Of the third party candidates who are still in the race, only two parties will have access to ballots in enough states to obtain the 270 electoral votes needed to win the Presidency: The Libertarian Party and the Green Party.
Gary Johnson is the Libertarian candidate. Previously running as a Republican, he withdrew from the party to pursue the Libertarian nomination.
Johnson was born in Minot, North Dakota on January 1, 1953. He attended high school and college in New Mexico, graduating from the University of New Mexico in 1975. After college he became a successful businessman. He began a construction company that grew to become one of the state’s largest and gave him a reputation for being able to create thousands of jobs in the private sector.
He was elected governor of the state in 1994 and served two terms, leaving office in 2003. He focused on education and shrinking the size of the government while facilitating a budget surplus of $1 billion by the time he left office.

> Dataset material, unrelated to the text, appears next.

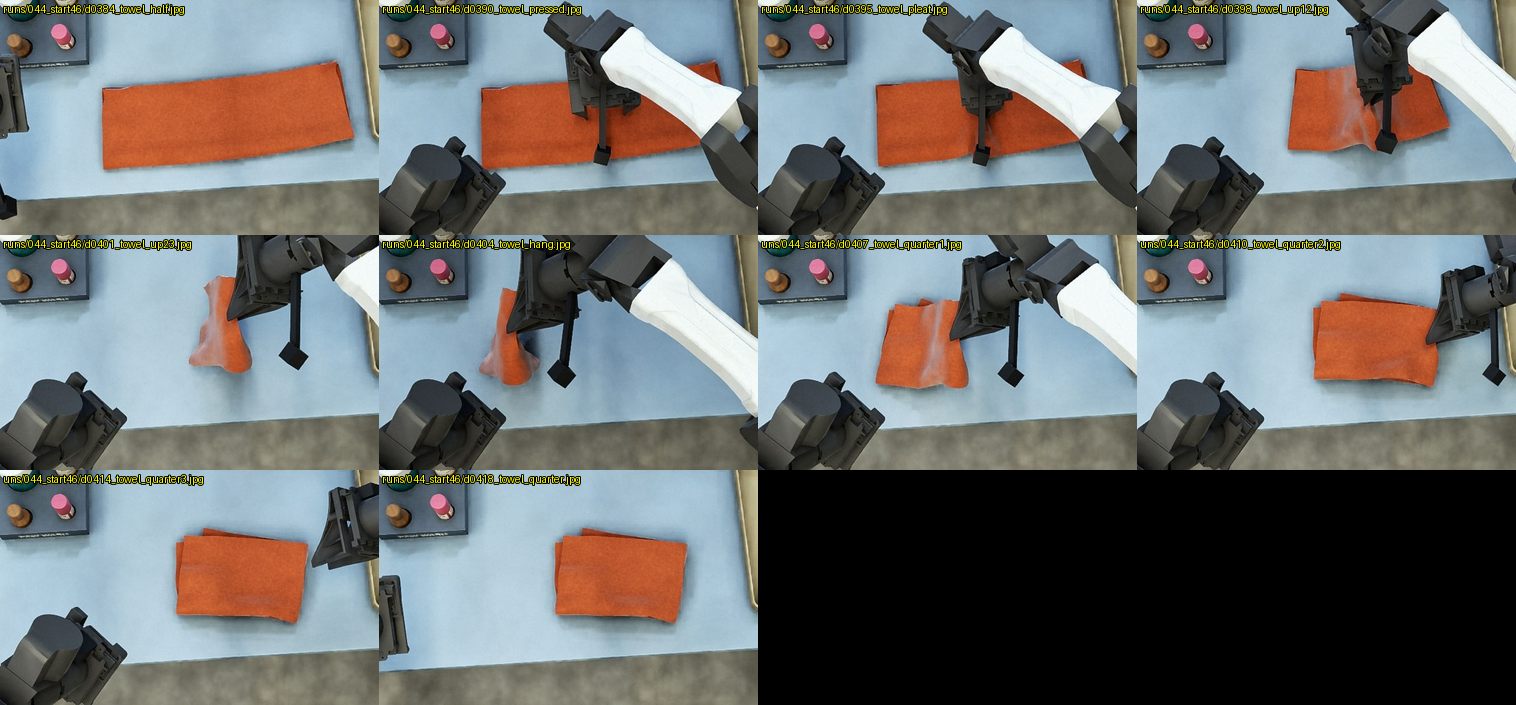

According to his campaign site and the Conservative Daily News candidate profile, he is an avid athlete whose accomplishments range from participating in triathlons (including invitation-only events in Hawaii), climbing four of the Seven Summits (including a Mount Everest climb in 2003), bike challenges in North America and Europe, and completion of the Bataan Death March, a grueling 25-mile desert hike in combat boots and a backpack weighing 35 pounds.
He was married to his first wife Denise from 1977 to 2005, and almost two years after their divorce was finalized she passed away from heart failure. He has two grown children and lives in a home that he built himself in Taos with Kate Prusack, a real estate agent from Santa Fe and his fiancée since 2009.
Three candidates are still vying for the Green Party nomination, but as of now there is no clear frontrunner. Roseanne Barr, the actress best known for her sitcom “Roseanne,” announced her candidacy on the Tonight Show with Jay Leno in August and officially filed with the Green Party in January. Also running under the Green party are Dr. Kent Mesplay and Dr. Jill Stein. Mesplay was born in Papua New Guinea and has a Ph.D. in Biomedical Engineering. He is a Green National Committee delegate from California and has run under the Green Party in the last two presidential elections. Stein is a physician from Massachusetts and an environmental health activist, as well as a co-author of two books.
Representative Virgil Goode, Jr. is the candidate for the Constitution Party. He previously represented the 5th District of Virginia (which covers most of central Virginia) from 1997 to 2009, when he was defeated by Tom Periello. Goode will not be on the ballot in enough states to be a mathematically viable candidate, having access to only 152 of the necessary 270 electoral votes.
Surprising Democratic primary results in West Virginia revealed an especially unusual candidate. Felon Keith Russell Judd won 42% of votes against President Obama. A current prisoner in the Beaumont Federal Correctional Institute in Beaumont, TX, Judd’s earliest release date is June 24, 2013. He is incarcerated for felony extortion connected to threats he made at the University of New Mexico in 1999. It has been suggested that Judd’s unexpected success is due to a degree of racism in West Virginia voters, according to an ABC news story.
Third parties and Independent candidates offer alternatives to the two main candidates and provide different ideas. They can also take votes away from one of the major candidates, changing the dynamic of the election. Supporting them does not mean a “throwaway vote” because they represent an important part of the American population. Even if third party candidates do not get elected into office, they still affect change. The presence of third party candidates is an exciting element of America’s political system.